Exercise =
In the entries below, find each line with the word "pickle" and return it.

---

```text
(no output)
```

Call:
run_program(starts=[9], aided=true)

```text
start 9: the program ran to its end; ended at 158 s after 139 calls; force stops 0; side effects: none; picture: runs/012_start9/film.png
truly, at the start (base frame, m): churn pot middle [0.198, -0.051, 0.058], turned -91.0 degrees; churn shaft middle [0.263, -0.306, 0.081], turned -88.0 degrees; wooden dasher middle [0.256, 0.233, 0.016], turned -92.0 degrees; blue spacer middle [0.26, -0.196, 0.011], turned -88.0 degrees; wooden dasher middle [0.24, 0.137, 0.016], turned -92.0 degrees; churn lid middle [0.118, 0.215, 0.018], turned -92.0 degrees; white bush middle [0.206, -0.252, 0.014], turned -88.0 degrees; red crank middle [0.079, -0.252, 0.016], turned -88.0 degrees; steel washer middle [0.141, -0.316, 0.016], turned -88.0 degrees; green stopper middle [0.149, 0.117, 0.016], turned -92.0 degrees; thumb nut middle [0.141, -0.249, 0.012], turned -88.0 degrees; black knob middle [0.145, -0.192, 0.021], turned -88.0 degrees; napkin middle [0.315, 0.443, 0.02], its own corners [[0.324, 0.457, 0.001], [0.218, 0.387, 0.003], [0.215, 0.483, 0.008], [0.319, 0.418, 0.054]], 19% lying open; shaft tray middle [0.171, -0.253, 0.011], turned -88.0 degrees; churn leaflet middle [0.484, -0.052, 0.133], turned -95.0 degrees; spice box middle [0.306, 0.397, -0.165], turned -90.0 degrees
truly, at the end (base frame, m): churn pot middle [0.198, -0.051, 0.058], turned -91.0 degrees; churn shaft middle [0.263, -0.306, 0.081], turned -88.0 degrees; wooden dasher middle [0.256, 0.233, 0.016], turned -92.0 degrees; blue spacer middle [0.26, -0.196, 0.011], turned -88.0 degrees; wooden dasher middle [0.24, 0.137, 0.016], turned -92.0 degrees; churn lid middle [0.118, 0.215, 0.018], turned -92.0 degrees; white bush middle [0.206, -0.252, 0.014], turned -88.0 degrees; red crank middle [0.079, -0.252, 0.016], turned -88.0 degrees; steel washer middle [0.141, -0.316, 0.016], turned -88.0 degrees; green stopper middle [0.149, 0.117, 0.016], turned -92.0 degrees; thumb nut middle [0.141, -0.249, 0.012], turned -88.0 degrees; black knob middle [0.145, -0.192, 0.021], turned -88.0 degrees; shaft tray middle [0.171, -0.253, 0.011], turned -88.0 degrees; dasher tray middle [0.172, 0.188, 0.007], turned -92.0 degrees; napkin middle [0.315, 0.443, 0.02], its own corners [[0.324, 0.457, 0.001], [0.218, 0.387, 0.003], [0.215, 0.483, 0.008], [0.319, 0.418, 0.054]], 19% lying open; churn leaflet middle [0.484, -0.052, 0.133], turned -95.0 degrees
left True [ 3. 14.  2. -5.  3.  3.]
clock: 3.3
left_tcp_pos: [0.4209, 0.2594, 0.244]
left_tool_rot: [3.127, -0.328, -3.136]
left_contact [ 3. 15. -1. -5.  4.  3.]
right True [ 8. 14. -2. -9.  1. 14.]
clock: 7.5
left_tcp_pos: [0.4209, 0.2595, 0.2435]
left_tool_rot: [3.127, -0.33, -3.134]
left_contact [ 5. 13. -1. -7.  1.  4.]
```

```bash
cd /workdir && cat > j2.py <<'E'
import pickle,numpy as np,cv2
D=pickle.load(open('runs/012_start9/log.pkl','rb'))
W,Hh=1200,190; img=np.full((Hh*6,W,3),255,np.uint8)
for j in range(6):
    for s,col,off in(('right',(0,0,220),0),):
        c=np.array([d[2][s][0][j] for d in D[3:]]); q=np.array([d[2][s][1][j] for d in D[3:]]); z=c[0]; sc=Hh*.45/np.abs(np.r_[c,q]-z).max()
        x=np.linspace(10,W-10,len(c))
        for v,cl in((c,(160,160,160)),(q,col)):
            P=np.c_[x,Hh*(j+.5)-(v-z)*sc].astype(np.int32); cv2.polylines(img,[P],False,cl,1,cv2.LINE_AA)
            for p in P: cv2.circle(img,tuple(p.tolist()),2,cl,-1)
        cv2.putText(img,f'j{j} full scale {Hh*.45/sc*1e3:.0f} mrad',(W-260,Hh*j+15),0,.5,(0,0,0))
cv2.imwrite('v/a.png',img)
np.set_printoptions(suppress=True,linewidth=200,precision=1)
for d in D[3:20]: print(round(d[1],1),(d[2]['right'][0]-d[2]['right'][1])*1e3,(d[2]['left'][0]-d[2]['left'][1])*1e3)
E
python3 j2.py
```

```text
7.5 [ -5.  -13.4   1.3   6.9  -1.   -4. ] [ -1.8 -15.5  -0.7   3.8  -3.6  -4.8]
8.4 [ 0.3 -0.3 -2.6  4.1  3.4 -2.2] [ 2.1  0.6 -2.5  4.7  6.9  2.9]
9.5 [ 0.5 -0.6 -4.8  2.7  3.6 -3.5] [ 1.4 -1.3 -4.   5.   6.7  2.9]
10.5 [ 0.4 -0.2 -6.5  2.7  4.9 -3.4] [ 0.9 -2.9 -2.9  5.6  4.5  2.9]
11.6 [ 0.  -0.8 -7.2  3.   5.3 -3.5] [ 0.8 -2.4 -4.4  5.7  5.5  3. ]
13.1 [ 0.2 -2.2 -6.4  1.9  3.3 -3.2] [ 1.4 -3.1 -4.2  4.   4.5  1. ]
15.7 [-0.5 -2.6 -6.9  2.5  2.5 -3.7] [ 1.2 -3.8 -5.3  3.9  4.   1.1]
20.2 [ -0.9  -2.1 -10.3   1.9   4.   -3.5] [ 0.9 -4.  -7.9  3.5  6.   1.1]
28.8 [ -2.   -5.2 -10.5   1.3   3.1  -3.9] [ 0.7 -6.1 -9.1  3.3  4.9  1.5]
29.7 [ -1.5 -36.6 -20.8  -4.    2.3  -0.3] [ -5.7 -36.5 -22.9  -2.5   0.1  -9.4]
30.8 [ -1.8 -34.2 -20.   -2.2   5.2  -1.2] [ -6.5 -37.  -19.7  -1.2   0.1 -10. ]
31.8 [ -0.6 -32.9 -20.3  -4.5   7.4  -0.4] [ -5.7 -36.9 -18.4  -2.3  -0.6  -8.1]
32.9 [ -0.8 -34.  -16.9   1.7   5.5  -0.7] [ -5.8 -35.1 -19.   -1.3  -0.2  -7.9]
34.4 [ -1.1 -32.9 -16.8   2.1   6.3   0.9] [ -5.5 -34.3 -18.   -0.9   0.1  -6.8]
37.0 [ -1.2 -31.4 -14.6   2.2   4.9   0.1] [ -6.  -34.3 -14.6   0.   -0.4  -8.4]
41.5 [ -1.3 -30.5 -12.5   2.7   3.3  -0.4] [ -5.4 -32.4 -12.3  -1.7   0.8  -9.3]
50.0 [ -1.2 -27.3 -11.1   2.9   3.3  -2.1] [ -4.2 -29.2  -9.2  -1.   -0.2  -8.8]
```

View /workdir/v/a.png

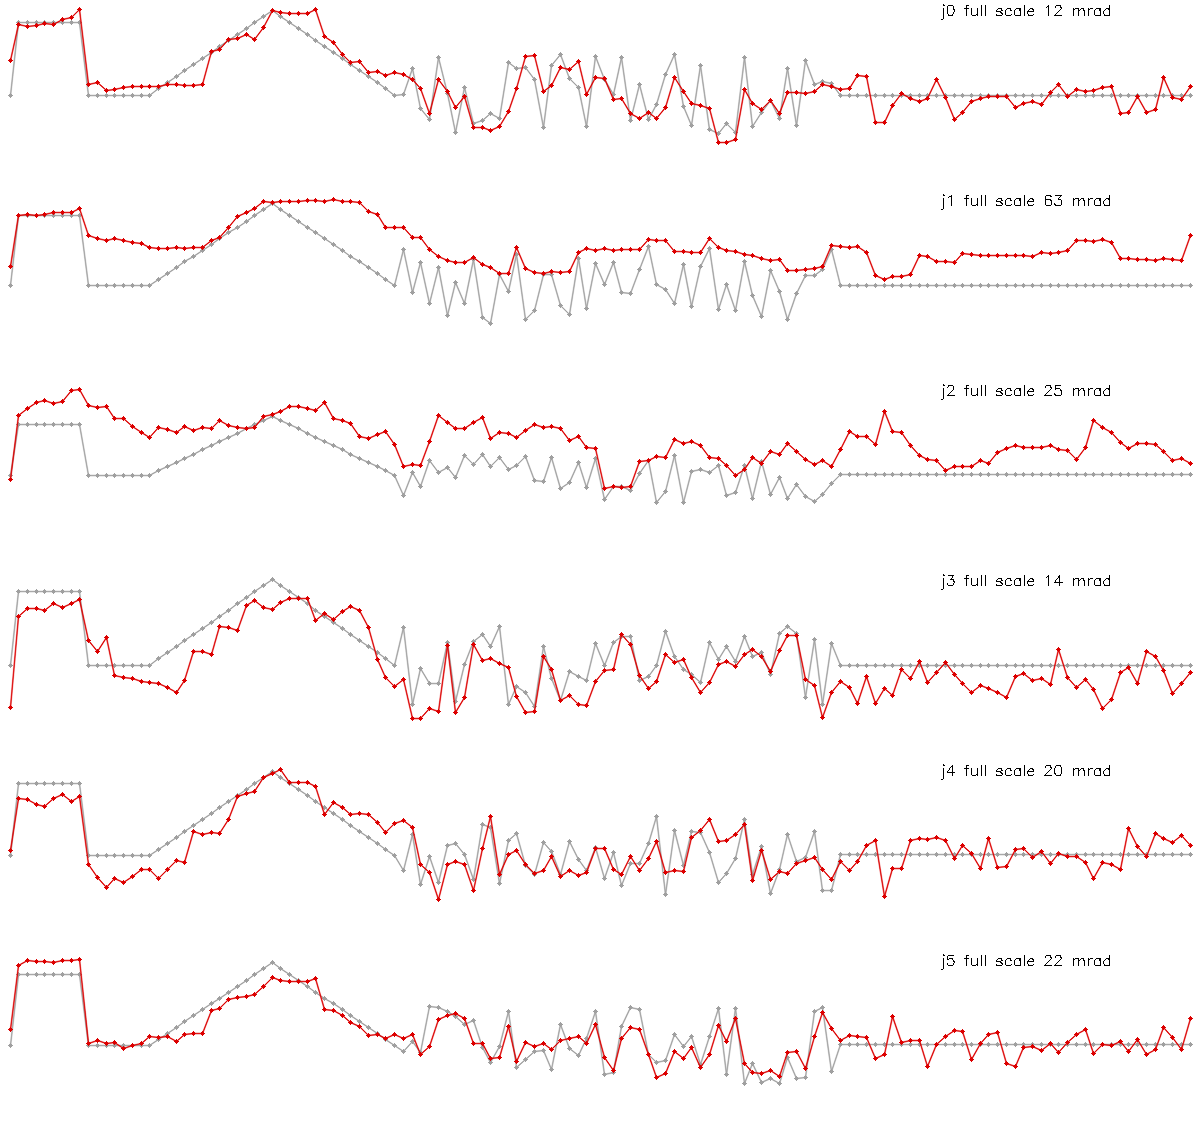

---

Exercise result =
import pickle,numpy as np,cv2
D=pickle.load(open('runs/012_start9/log.pkl','rb'))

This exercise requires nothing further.